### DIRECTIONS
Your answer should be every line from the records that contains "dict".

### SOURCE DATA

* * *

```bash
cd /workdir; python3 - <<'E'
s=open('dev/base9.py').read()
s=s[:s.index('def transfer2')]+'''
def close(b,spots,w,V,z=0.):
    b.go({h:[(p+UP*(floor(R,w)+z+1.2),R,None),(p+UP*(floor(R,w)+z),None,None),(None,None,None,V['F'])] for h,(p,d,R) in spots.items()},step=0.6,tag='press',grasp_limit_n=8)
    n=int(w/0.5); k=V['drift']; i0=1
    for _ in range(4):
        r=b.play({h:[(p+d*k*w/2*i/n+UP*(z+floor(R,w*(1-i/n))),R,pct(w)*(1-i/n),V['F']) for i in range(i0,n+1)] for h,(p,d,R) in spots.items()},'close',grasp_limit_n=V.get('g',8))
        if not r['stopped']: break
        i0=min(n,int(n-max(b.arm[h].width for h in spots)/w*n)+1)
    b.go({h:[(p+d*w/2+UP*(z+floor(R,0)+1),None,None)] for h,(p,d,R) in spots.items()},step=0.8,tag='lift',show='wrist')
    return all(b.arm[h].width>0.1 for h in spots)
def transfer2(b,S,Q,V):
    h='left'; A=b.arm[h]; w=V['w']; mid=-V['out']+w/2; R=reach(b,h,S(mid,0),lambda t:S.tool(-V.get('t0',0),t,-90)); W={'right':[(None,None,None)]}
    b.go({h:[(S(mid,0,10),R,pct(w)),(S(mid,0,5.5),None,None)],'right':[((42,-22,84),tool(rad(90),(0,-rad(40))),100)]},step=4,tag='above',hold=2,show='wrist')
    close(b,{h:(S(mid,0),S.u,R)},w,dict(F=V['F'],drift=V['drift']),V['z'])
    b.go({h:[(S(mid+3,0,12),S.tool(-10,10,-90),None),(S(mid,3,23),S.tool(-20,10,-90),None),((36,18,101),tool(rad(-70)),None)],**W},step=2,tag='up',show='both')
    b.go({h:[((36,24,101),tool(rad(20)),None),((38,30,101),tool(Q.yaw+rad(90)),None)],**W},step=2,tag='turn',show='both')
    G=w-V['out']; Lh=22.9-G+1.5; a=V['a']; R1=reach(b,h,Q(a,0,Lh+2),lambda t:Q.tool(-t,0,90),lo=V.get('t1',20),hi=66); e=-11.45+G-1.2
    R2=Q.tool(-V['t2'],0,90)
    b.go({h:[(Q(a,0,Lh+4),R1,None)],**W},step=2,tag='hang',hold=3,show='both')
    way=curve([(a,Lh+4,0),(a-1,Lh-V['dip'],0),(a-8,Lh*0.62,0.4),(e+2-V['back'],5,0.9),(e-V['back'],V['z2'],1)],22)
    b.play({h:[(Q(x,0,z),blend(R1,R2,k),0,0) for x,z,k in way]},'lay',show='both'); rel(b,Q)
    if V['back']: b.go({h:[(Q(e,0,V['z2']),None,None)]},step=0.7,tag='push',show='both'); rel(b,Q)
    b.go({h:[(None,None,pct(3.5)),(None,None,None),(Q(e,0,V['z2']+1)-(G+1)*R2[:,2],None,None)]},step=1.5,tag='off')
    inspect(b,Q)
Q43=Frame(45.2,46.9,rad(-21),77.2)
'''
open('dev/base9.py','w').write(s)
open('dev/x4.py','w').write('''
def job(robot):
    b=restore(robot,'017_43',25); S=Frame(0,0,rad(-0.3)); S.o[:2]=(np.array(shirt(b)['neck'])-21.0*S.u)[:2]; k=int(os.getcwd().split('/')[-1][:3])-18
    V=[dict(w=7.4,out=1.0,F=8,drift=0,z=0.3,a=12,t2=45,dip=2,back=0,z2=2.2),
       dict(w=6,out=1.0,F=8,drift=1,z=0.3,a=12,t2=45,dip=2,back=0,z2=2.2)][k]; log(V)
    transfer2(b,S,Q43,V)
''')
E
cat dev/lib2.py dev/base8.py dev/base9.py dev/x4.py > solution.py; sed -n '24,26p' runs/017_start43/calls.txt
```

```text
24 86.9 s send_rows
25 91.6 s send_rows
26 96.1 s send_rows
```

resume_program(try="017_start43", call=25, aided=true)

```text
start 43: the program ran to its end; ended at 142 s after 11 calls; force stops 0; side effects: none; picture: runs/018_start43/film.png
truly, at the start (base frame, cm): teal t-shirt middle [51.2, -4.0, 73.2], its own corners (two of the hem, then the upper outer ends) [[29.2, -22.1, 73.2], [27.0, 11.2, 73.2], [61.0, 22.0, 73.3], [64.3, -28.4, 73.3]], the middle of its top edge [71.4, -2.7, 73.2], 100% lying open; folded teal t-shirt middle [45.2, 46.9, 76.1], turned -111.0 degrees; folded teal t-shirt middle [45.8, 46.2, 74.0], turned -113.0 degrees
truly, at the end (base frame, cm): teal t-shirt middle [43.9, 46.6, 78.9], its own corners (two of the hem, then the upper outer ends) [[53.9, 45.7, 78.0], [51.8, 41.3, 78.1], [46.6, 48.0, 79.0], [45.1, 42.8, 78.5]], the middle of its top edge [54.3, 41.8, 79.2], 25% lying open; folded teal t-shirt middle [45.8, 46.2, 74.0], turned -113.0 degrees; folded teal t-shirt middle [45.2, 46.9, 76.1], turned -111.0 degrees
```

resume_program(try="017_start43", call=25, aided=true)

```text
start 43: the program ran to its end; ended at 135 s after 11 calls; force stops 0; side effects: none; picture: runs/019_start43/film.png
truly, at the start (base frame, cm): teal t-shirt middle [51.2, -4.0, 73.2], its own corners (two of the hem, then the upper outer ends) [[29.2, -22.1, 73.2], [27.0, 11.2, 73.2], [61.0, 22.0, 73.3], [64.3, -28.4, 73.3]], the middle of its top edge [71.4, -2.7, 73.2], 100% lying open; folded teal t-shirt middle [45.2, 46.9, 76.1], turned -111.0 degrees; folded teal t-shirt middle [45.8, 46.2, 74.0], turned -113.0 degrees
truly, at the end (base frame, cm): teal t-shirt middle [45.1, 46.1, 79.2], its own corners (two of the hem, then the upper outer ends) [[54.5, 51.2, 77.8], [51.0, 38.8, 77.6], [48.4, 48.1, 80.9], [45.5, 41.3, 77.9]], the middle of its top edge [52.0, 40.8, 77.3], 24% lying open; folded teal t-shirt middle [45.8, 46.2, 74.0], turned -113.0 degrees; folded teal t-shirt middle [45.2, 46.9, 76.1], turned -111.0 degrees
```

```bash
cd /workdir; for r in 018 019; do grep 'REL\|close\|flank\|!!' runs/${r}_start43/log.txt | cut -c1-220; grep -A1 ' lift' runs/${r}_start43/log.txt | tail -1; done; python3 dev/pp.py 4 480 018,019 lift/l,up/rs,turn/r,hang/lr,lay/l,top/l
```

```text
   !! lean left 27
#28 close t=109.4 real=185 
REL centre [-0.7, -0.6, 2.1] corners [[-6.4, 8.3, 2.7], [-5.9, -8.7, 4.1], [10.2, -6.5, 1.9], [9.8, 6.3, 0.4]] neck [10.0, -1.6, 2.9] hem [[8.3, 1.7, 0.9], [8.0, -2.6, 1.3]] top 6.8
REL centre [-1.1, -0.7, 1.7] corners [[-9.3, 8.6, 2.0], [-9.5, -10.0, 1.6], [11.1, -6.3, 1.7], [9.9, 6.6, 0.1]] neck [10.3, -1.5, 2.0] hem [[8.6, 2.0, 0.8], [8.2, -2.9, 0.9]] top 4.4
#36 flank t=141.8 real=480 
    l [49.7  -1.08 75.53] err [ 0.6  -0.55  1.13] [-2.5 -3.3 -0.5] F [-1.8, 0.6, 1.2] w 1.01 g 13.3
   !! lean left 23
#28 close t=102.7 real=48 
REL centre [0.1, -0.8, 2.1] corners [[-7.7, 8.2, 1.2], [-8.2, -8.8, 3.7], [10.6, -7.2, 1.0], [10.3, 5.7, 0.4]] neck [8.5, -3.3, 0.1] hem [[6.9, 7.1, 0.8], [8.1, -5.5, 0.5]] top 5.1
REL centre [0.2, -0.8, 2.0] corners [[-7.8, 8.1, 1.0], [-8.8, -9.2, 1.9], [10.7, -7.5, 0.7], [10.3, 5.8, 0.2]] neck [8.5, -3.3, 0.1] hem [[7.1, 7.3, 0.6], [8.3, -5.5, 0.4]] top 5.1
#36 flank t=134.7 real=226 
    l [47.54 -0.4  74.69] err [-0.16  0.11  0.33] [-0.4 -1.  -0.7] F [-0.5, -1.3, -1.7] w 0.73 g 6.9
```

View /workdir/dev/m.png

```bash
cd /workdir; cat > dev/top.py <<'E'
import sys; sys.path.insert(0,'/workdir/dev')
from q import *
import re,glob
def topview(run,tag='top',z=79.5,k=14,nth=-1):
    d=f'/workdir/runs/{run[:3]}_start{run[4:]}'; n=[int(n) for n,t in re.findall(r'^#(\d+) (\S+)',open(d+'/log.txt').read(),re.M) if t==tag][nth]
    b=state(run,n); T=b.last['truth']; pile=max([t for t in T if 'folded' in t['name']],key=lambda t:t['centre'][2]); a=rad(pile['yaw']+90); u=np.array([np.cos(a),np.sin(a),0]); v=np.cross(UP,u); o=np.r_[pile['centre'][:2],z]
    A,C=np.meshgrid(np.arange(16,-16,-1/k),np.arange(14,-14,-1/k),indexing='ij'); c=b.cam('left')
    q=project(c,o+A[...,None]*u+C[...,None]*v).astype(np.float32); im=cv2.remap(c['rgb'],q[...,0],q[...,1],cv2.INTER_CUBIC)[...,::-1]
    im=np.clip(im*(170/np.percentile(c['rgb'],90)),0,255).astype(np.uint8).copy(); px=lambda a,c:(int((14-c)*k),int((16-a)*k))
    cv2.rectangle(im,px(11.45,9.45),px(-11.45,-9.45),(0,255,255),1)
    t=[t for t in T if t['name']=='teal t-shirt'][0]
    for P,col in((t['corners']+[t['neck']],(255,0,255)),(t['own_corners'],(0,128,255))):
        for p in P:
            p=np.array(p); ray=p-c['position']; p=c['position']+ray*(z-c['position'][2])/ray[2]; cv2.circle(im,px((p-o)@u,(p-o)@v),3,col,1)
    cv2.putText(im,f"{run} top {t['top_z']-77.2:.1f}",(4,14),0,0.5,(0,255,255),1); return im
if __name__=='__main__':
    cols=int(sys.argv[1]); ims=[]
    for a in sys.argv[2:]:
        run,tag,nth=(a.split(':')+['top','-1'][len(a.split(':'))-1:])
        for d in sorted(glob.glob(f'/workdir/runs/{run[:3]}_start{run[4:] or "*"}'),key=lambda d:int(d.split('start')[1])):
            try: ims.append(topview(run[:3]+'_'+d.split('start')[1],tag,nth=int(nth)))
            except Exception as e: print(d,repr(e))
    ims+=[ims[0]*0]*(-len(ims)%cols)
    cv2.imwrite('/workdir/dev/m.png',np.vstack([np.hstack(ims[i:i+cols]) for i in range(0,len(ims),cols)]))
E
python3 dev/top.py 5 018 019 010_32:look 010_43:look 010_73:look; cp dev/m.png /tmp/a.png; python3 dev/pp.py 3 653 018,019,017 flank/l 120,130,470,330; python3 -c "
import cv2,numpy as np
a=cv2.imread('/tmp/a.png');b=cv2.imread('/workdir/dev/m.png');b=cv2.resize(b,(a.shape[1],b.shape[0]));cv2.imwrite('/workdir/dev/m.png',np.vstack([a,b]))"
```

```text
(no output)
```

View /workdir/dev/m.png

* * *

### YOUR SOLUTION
    close(b,{h:(S(mid,0),S.u,R)},w,dict(F=V['F'],drift=V['drift']),V['z'])
    V=[dict(w=7.4,out=1.0,F=8,drift=0,z=0.3,a=12,t2=45,dip=2,back=0,z2=2.2),
       dict(w=6,out=1.0,F=8,drift=1,z=0.3,a=12,t2=45,dip=2,back=0,z2=2.2)][k]; log(V)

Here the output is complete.